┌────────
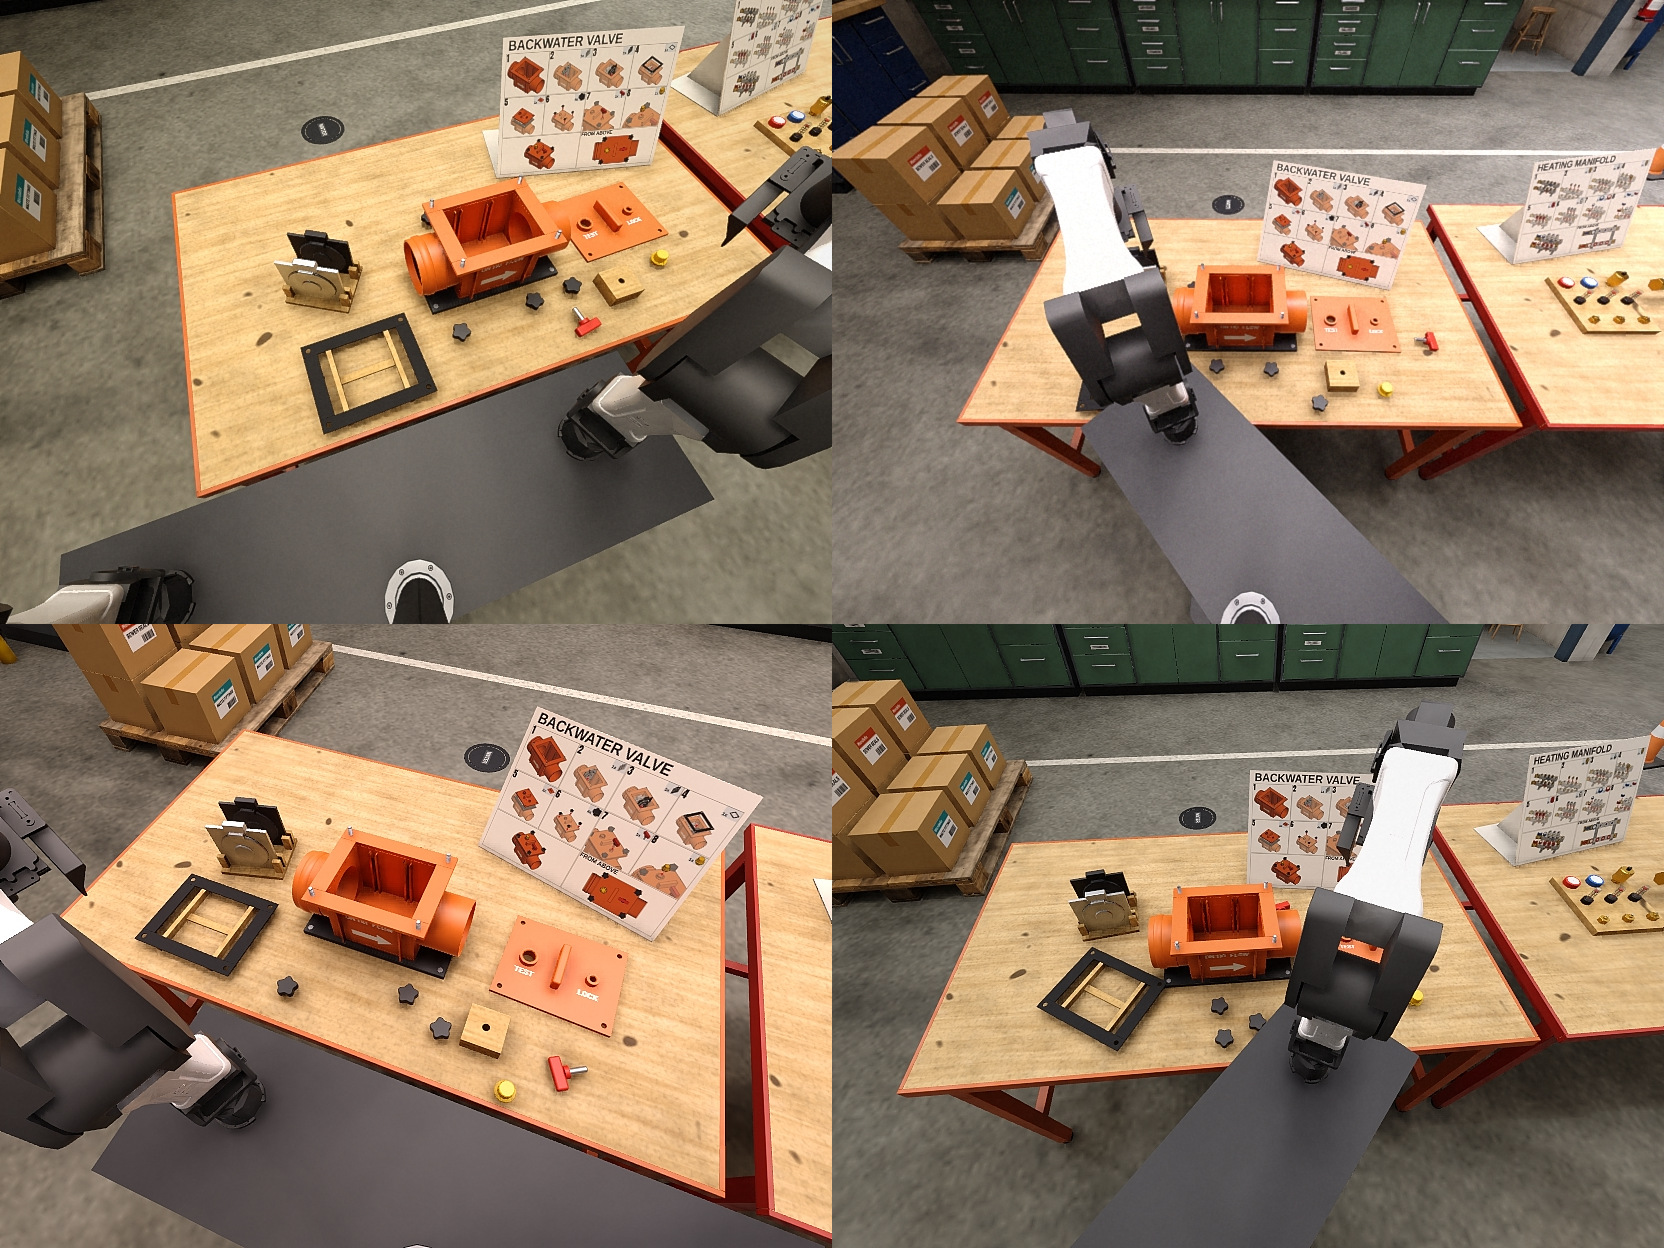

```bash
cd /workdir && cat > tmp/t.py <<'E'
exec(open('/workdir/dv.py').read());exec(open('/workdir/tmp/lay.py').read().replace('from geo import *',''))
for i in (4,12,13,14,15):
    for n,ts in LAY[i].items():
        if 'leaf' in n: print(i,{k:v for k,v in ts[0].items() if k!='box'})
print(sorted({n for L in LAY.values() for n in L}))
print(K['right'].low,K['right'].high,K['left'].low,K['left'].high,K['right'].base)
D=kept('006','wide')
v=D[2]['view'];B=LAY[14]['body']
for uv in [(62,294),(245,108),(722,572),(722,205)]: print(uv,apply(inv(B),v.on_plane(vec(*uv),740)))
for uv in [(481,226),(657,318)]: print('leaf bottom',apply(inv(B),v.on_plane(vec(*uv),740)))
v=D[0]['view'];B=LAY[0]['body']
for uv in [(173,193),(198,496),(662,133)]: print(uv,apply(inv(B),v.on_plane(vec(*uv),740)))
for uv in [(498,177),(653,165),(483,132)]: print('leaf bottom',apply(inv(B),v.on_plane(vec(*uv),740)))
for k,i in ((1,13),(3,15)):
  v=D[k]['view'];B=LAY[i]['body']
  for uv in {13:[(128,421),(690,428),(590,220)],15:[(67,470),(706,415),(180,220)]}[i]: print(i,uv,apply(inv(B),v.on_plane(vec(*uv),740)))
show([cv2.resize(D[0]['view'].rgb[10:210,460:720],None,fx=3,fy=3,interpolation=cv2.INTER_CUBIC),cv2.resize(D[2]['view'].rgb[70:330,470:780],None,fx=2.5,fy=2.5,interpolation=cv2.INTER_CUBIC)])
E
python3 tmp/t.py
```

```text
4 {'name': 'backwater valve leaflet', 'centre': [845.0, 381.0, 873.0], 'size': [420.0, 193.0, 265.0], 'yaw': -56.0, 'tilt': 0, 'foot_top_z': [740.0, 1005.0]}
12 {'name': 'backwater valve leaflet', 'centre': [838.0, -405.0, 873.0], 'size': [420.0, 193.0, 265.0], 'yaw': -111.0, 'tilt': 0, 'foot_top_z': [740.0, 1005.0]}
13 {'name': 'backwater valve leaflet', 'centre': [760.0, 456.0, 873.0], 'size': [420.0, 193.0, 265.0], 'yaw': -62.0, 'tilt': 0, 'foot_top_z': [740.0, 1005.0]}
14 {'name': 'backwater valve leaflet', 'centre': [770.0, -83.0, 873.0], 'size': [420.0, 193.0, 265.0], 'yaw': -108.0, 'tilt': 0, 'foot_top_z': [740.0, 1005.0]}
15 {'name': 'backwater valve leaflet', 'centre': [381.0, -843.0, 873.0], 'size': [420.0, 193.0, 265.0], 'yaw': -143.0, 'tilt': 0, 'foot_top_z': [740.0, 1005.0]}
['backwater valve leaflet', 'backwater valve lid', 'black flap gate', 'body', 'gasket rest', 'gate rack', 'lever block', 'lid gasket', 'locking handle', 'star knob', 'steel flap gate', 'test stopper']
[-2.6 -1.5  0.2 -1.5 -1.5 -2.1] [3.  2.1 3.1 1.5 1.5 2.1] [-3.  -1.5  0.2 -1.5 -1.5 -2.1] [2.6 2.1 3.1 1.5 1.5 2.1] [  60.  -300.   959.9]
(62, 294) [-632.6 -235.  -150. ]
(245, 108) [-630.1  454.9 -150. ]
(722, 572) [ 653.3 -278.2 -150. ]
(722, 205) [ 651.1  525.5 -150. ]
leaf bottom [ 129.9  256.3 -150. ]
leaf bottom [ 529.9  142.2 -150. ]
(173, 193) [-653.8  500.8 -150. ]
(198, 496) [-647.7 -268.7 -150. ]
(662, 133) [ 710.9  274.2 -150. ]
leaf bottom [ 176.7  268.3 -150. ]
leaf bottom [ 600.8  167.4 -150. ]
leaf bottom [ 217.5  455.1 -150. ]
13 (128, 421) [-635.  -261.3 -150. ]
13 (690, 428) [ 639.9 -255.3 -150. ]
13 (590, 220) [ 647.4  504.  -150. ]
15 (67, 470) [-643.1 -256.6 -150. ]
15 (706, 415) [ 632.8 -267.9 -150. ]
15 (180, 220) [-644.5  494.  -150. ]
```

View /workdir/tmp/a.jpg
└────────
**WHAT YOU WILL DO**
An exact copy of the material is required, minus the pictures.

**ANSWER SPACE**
```bash
cd /workdir && cat > tmp/t.py <<'E'
exec(open('/workdir/dv.py').read());exec(open('/workdir/tmp/lay.py').read().replace('from geo import *',''))
for i in (4,12,13,14,15):
    for n,ts in LAY[i].items():
        if 'leaf' in n: print(i,{k:v for k,v in ts[0].items() if k!='box'})
print(sorted({n for L in LAY.values() for n in L}))
print(K['right'].low,K['right'].high,K['left'].low,K['left'].high,K['right'].base)
D=kept('006','wide')
v=D[2]['view'];B=LAY[14]['body']
for uv in [(62,294),(245,108),(722,572),(722,205)]: print(uv,apply(inv(B),v.on_plane(vec(*uv),740)))
for uv in [(481,226),(657,318)]: print('leaf bottom',apply(inv(B),v.on_plane(vec(*uv),740)))
v=D[0]['view'];B=LAY[0]['body']
for uv in [(173,193),(198,496),(662,133)]: print(uv,apply(inv(B),v.on_plane(vec(*uv),740)))
for uv in [(498,177),(653,165),(483,132)]: print('leaf bottom',apply(inv(B),v.on_plane(vec(*uv),740)))
for k,i in ((1,13),(3,15)):
  v=D[k]['view'];B=LAY[i]['body']
  for uv in {13:[(128,421),(690,428),(590,220)],15:[(67,470),(706,415),(180,220)]}[i]: print(i,uv,apply(inv(B),v.on_plane(vec(*uv),740)))
show([cv2.resize(D[0]['view'].rgb[10:210,460:720],None,fx=3,fy=3,interpolation=cv2.INTER_CUBIC),cv2.resize(D[2]['view'].rgb[70:330,470:780],None,fx=2.5,fy=2.5,interpolation=cv2.INTER_CUBIC)])
E
python3 tmp/t.py
```

```text
4 {'name': 'backwater valve leaflet', 'centre': [845.0, 381.0, 873.0], 'size': [420.0, 193.0, 265.0], 'yaw': -56.0, 'tilt': 0, 'foot_top_z': [740.0, 1005.0]}
12 {'name': 'backwater valve leaflet', 'centre': [838.0, -405.0, 873.0], 'size': [420.0, 193.0, 265.0], 'yaw': -111.0, 'tilt': 0, 'foot_top_z': [740.0, 1005.0]}
13 {'name': 'backwater valve leaflet', 'centre': [760.0, 456.0, 873.0], 'size': [420.0, 193.0, 265.0], 'yaw': -62.0, 'tilt': 0, 'foot_top_z': [740.0, 1005.0]}
14 {'name': 'backwater valve leaflet', 'centre': [770.0, -83.0, 873.0], 'size': [420.0, 193.0, 265.0], 'yaw': -108.0, 'tilt': 0, 'foot_top_z': [740.0, 1005.0]}
15 {'name': 'backwater valve leaflet', 'centre': [381.0, -843.0, 873.0], 'size': [420.0, 193.0, 265.0], 'yaw': -143.0, 'tilt': 0, 'foot_top_z': [740.0, 1005.0]}
['backwater valve leaflet', 'backwater valve lid', 'black flap gate', 'body', 'gasket rest', 'gate rack', 'lever block', 'lid gasket', 'locking handle', 'star knob', 'steel flap gate', 'test stopper']
[-2.6 -1.5  0.2 -1.5 -1.5 -2.1] [3.  2.1 3.1 1.5 1.5 2.1] [-3.  -1.5  0.2 -1.5 -1.5 -2.1] [2.6 2.1 3.1 1.5 1.5 2.1] [  60.  -300.   959.9]
(62, 294) [-632.6 -235.  -150. ]
(245, 108) [-630.1  454.9 -150. ]
(722, 572) [ 653.3 -278.2 -150. ]
(722, 205) [ 651.1  525.5 -150. ]
leaf bottom [ 129.9  256.3 -150. ]
leaf bottom [ 529.9  142.2 -150. ]
(173, 193) [-653.8  500.8 -150. ]
(198, 496) [-647.7 -268.7 -150. ]
(662, 133) [ 710.9  274.2 -150. ]
leaf bottom [ 176.7  268.3 -150. ]
leaf bottom [ 600.8  167.4 -150. ]
leaf bottom [ 217.5  455.1 -150. ]
13 (128, 421) [-635.  -261.3 -150. ]
13 (690, 428) [ 639.9 -255.3 -150. ]
13 (590, 220) [ 647.4  504.  -150. ]
15 (67, 470) [-643.1 -256.6 -150. ]
15 (706, 415) [ 632.8 -267.9 -150. ]
15 (180, 220) [-644.5  494.  -150. ]
```

View /workdir/tmp/a.jpg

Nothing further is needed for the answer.